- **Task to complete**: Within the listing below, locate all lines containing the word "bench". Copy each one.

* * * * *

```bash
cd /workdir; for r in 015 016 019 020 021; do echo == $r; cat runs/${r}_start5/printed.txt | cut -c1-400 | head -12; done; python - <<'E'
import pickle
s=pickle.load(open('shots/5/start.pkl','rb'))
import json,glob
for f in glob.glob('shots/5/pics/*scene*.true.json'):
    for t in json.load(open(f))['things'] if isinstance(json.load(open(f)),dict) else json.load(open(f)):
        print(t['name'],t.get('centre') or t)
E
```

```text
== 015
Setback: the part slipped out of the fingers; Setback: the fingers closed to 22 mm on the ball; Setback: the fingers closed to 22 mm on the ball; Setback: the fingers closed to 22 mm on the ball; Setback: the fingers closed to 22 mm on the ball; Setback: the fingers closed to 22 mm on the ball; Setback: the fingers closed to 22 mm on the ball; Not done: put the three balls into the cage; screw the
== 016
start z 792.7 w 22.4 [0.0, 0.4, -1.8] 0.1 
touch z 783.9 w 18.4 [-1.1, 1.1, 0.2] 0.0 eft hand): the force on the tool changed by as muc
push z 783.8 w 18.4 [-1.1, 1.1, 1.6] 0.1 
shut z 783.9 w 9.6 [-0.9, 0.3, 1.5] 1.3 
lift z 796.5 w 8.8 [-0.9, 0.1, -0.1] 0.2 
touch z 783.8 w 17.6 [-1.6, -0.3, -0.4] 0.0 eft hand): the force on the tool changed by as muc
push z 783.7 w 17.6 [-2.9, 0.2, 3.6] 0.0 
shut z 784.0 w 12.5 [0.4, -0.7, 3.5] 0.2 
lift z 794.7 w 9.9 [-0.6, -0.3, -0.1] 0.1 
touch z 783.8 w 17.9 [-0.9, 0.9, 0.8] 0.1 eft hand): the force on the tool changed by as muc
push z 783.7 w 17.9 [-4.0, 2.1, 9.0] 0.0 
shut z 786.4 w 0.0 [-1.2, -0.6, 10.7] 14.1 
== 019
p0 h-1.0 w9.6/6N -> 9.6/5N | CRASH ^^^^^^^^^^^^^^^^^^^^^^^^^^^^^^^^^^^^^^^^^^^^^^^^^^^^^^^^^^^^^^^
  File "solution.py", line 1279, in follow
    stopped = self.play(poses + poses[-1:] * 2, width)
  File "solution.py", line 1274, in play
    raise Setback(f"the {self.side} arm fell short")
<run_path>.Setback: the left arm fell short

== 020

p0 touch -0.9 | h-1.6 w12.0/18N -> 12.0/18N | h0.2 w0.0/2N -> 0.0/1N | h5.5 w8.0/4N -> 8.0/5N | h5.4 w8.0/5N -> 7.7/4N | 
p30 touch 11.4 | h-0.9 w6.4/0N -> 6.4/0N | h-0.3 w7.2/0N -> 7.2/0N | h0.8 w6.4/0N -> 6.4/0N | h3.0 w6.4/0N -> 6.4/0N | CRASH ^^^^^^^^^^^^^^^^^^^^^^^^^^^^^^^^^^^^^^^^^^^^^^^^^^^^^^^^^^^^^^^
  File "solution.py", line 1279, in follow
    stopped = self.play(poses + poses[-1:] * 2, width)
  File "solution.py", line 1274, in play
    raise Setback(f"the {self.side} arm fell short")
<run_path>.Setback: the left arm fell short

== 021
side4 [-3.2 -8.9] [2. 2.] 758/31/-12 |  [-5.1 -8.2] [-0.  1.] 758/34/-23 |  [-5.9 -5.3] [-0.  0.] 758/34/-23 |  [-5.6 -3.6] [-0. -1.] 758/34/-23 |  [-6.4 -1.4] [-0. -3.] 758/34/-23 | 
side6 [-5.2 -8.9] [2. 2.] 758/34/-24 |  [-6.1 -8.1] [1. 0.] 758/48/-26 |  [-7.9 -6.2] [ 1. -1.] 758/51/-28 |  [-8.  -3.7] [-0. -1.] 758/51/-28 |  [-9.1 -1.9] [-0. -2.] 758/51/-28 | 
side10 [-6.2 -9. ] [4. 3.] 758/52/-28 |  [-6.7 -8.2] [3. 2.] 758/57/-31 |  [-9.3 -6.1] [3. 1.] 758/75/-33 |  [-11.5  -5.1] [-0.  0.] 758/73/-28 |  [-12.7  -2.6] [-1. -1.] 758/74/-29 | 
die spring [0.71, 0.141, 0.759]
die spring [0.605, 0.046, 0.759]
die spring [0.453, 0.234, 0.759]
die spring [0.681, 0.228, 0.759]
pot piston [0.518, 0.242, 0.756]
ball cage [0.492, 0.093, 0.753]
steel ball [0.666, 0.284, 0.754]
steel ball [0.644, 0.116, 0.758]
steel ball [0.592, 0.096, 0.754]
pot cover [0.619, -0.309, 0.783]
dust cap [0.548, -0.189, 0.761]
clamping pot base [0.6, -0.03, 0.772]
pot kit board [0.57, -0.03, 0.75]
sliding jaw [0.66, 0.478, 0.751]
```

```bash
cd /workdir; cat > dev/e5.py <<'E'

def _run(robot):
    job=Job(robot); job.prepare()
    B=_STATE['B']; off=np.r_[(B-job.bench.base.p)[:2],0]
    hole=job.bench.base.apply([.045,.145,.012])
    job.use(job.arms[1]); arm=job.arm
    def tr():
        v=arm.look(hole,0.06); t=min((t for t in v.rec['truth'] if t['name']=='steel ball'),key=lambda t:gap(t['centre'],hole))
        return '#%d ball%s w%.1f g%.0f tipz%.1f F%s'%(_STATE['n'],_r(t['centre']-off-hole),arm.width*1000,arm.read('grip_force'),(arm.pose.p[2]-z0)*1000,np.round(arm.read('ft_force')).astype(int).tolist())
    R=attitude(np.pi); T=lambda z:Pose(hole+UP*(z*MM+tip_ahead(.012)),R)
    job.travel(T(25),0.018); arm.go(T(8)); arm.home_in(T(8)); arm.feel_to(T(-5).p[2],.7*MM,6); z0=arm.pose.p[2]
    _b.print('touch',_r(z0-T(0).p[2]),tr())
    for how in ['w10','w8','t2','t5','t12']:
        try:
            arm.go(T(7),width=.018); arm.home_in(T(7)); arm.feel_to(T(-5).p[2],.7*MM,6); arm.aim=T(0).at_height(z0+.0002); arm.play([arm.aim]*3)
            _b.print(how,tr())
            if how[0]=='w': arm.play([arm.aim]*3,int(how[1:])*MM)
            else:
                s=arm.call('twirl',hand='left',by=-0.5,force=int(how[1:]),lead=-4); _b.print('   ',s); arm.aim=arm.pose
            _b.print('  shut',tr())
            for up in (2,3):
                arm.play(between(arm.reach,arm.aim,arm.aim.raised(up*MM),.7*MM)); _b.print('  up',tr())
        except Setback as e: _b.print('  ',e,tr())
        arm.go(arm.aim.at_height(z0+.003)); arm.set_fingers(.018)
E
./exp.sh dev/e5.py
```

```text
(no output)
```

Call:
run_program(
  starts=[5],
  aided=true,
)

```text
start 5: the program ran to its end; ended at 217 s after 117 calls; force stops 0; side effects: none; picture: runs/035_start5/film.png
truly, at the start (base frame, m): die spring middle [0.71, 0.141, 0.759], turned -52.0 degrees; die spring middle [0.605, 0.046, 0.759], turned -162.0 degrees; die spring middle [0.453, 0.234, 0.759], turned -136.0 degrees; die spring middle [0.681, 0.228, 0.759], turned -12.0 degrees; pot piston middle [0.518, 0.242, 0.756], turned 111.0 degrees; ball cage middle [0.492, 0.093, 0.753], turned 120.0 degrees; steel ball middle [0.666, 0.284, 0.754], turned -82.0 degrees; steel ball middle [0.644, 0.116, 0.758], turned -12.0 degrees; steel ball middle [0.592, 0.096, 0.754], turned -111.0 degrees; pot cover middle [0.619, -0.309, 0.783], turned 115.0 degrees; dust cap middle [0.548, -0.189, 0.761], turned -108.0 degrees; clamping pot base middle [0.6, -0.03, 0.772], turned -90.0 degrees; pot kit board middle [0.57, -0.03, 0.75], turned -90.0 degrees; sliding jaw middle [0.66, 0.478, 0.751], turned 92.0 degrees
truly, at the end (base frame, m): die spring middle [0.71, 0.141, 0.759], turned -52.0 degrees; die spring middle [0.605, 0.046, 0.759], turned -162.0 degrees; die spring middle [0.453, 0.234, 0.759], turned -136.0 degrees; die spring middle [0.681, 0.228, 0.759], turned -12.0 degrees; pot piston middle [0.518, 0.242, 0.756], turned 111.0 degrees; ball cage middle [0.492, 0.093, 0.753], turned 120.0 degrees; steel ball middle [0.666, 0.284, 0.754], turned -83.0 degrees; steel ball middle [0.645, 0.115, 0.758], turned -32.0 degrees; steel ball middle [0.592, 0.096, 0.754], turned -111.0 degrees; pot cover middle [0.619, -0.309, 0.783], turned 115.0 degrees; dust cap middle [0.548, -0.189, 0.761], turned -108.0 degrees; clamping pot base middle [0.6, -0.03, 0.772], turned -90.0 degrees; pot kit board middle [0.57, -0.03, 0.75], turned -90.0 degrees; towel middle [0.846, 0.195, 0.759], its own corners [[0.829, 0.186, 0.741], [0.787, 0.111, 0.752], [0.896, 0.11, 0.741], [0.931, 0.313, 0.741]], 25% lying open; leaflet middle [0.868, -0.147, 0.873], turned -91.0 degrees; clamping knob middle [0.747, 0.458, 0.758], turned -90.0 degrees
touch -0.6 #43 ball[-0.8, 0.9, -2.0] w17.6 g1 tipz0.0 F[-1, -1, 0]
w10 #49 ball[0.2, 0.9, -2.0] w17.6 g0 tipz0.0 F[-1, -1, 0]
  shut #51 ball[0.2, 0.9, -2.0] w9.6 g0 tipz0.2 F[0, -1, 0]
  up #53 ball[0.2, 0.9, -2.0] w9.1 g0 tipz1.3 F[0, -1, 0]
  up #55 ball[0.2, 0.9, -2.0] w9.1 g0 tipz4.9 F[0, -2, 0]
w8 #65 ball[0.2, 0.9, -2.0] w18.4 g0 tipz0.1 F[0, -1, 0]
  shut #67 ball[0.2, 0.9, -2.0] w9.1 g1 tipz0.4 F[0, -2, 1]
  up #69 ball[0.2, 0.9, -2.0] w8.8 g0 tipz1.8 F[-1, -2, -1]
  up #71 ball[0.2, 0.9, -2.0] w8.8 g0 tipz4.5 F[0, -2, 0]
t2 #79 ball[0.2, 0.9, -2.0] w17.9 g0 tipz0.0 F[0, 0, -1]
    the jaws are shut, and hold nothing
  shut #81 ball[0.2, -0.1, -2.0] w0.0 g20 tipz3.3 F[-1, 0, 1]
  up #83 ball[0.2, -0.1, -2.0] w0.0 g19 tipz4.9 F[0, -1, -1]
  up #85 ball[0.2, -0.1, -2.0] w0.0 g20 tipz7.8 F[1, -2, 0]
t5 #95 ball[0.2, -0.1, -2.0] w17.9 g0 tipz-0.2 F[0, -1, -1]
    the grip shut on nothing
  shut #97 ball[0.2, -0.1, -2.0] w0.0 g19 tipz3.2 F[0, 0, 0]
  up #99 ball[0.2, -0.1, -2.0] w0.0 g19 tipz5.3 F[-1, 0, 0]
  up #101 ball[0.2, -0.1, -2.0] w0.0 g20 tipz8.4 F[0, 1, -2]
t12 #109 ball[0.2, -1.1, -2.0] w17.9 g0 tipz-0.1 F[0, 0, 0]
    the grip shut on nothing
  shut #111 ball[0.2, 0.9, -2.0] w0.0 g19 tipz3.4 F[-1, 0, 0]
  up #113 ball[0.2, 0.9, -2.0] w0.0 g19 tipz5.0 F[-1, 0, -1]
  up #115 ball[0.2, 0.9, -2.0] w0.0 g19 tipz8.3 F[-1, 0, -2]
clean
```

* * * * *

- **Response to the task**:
    B=_STATE['B']; off=np.r_[(B-job.bench.base.p)[:2],0]
    hole=job.bench.base.apply([.045,.145,.012])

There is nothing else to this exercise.